Penguatan Wewenang Bakamla: Desakan DPR untuk Penegakan Hukum Maritim yang Optimal
Penguatan Wewenang Bakamla: Desakan DPR untuk Penegakan Hukum Maritim yang Optimal
Anggota Komisi I DPR RI, TB Hasanuddin, menekankan perlunya perluasan wewenang Badan Keamanan Laut (Bakamla) untuk menjalankan fungsi sebagai penjaga pantai (coast guard) yang efektif. Pernyataan ini disampaikan Hasanuddin di Kompleks Parlemen, Jakarta, Selasa (4/3/2025), menyusul pernyataan Kepala Bakamla yang menyoroti keterbatasan institusi tersebut dalam penegakan hukum di laut.
Hasanuddin menegaskan bahwa payung hukum yang kuat, berupa undang-undang, mutlak diperlukan untuk mendukung transformasi Bakamla menjadi coast guard sejati. Ia menambahkan bahwa Komisi I DPR RI akan segera membahas hal ini secara intensif. Peraturan Presiden (Perpres) dinilai tidak cukup untuk memberikan landasan hukum yang kokoh dan menyeluruh bagi operasional Bakamla dalam menjalankan tugasnya.
"Perpres saja tidak cukup," tegas Hasanuddin. "Bakamla membutuhkan payung hukum yang lebih kuat, yaitu undang-undang, untuk melaksanakan tugasnya sebagai coast guard secara optimal. Komisi I akan segera membahas hal ini untuk memastikan Bakamla memiliki wewenang yang memadai." Pernyataan ini menggarisbawahi urgensi revisi legislasi untuk mendukung peran Bakamla dalam mengamankan wilayah perairan Indonesia.
Kekurangan sumber daya, termasuk armada kapal, juga menjadi sorotan dalam diskusi ini. Kepala Bakamla RI, Laksamana Madya Irvansyah, sebelumnya telah mengungkapkan bahwa keterbatasan ini menghambat Bakamla dalam menjalankan fungsi coast guard secara ideal. Kondisi ini diperparah oleh minimnya wewenang dalam proses penegakan hukum. Saat ini, Bakamla, setelah menangkap pelaku kejahatan laut, harus menyerahkannya kepada instansi lain seperti Kementerian Kelautan dan Perikanan (KKP) dan TNI AL untuk proses penyidikan lebih lanjut.

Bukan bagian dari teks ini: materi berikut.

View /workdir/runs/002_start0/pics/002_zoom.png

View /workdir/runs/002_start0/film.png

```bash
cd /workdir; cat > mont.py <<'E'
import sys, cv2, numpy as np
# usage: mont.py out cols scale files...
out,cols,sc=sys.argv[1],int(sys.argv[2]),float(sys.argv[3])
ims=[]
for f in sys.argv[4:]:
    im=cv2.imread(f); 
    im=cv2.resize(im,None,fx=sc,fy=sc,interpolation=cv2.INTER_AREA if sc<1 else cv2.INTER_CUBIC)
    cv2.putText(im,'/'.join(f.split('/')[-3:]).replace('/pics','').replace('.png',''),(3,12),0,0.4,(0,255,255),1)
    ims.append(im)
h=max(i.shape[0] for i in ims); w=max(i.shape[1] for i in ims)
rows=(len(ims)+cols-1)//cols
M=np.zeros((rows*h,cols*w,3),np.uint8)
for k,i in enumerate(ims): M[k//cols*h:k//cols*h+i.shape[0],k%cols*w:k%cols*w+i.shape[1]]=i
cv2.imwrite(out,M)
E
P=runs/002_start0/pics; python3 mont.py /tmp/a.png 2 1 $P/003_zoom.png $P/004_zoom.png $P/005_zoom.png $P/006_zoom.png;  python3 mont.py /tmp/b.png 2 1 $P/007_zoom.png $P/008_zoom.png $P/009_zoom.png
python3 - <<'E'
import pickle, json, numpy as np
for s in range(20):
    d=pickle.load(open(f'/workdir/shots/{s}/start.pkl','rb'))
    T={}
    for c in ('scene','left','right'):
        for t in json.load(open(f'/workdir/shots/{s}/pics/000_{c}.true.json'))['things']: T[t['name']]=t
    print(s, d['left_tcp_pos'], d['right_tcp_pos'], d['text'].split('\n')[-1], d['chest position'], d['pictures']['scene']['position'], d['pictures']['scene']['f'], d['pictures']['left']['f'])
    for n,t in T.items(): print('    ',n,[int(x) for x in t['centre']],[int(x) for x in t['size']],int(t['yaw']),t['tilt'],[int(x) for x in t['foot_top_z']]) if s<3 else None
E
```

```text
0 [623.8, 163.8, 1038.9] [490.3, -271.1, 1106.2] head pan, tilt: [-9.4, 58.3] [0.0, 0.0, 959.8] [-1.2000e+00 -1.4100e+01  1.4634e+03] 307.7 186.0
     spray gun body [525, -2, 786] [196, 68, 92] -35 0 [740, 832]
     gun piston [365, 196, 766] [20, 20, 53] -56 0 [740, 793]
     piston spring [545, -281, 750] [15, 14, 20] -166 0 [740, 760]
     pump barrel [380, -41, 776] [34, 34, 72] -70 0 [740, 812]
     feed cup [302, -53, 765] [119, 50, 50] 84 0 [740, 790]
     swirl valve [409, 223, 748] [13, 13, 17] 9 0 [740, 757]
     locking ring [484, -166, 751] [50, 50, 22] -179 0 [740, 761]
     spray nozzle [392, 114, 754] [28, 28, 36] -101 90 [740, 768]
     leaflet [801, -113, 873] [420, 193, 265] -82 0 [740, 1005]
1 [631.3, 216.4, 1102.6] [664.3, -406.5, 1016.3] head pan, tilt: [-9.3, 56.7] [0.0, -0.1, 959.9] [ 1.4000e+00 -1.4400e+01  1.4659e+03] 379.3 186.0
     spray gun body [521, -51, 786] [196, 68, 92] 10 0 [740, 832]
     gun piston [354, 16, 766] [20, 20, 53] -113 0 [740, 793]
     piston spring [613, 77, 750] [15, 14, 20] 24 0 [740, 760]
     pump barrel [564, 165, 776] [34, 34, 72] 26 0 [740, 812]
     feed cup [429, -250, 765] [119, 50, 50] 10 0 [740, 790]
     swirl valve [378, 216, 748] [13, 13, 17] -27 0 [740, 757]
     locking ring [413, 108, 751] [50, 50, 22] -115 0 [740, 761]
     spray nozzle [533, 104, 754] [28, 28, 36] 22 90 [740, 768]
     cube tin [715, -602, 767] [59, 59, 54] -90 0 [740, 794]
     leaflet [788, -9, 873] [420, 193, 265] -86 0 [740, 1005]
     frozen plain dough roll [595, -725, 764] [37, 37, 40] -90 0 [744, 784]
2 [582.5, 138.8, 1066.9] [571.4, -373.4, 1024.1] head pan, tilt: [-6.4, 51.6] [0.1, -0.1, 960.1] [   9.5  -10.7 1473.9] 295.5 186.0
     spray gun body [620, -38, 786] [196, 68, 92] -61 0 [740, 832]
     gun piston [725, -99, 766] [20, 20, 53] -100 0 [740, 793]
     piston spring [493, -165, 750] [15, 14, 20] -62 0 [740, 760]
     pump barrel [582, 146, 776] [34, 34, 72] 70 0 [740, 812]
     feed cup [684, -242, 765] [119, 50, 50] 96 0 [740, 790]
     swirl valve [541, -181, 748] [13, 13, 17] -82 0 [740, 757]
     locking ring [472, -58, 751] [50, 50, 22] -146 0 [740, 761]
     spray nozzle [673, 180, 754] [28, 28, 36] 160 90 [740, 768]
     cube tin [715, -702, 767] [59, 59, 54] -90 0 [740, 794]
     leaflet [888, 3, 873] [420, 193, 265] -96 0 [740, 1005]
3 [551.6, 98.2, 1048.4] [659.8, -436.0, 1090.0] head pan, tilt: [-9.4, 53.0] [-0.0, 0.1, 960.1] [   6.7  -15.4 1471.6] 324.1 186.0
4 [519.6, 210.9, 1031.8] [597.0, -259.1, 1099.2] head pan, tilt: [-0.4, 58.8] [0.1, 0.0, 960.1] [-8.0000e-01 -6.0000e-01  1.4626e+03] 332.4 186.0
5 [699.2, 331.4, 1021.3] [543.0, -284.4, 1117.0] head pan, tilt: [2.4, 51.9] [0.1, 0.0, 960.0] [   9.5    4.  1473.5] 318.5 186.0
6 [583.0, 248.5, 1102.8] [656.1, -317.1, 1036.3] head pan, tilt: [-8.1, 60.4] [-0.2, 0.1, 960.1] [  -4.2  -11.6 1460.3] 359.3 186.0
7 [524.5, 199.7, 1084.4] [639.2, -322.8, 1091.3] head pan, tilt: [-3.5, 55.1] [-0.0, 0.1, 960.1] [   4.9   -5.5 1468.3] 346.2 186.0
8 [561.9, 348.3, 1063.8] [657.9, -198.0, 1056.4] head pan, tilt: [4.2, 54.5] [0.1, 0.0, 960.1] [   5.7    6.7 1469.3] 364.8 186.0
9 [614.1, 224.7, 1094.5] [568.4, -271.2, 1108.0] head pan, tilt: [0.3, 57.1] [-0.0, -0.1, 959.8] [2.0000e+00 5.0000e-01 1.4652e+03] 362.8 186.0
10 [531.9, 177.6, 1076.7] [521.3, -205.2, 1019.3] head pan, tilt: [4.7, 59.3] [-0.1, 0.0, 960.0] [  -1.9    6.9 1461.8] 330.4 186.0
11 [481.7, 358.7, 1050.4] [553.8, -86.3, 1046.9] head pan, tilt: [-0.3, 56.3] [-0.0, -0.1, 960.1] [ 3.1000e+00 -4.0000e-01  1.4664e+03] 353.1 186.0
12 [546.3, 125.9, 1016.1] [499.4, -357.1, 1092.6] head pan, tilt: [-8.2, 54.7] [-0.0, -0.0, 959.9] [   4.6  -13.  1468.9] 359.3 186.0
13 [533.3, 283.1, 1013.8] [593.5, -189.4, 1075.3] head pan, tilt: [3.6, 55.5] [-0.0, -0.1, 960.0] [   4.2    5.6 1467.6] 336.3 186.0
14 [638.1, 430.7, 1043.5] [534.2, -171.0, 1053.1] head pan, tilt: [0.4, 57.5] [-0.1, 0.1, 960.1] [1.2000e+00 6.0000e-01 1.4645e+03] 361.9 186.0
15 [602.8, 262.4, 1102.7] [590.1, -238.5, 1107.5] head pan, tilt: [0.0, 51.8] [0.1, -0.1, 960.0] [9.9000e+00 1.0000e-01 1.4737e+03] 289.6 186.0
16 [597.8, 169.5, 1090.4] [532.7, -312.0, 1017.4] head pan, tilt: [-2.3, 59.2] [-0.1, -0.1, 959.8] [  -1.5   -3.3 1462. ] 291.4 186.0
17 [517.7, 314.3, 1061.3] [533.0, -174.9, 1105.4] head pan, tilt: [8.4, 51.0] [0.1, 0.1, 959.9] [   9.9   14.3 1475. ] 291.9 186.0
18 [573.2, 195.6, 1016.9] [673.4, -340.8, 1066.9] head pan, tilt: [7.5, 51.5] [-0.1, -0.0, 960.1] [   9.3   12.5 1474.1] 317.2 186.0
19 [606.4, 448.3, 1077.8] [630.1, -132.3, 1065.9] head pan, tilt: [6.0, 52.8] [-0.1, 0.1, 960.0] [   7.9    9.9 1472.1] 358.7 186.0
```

Irvansyah menjelaskan bahwa proses ini berisiko menghilangkan jejak kesalahan dan menyebabkan proses hukum menjadi tidak efisien. "Kita tidak membuat Berita Acara Pemeriksaan (BAP), hanya menyerahkan pelaku kepada instansi lain. Kita tidak bisa mengontrol proses hukum selanjutnya," ujarnya. Ia menambahkan bahwa ketiadaan wewenang penyidikan ini menjadi hambatan utama bagi Bakamla dalam penegakan hukum maritim yang efektif. Sebuah Undang-Undang Keamanan Laut yang komprehensif, menurutnya, sangat krusial untuk mengatasi masalah ini.
Lebih lanjut, Irvansyah juga menyoroti tumpang tindih kewenangan antara Bakamla, TNI AL, dan Polairud. Ia berharap UU Keamanan Laut yang baru dapat mengatasi masalah ini dengan memberikan kepastian hukum yang jelas bagi Bakamla, baik di tingkat nasional maupun internasional. UU ini diharapkan dapat mengatasi tumpang tindih regulasi, menghindari pemeriksaan berulang, dan menegaskan posisi Bakamla sebagai coast guard Indonesia. Dengan demikian, diharapkan Bakamla dapat menjalankan tugasnya secara optimal dalam melindungi dan mengamankan wilayah perairan Indonesia.
Kesimpulannya, diskusi tentang perluasan wewenang Bakamla menjadi fokus utama, dan upaya legislasi untuk memberikan landasan hukum yang kuat bagi Bakamla sebagai coast guard Indonesia menjadi prioritas. Hal ini penting untuk memastikan keamanan dan penegakan hukum di wilayah perairan Indonesia berjalan efektif dan efisien.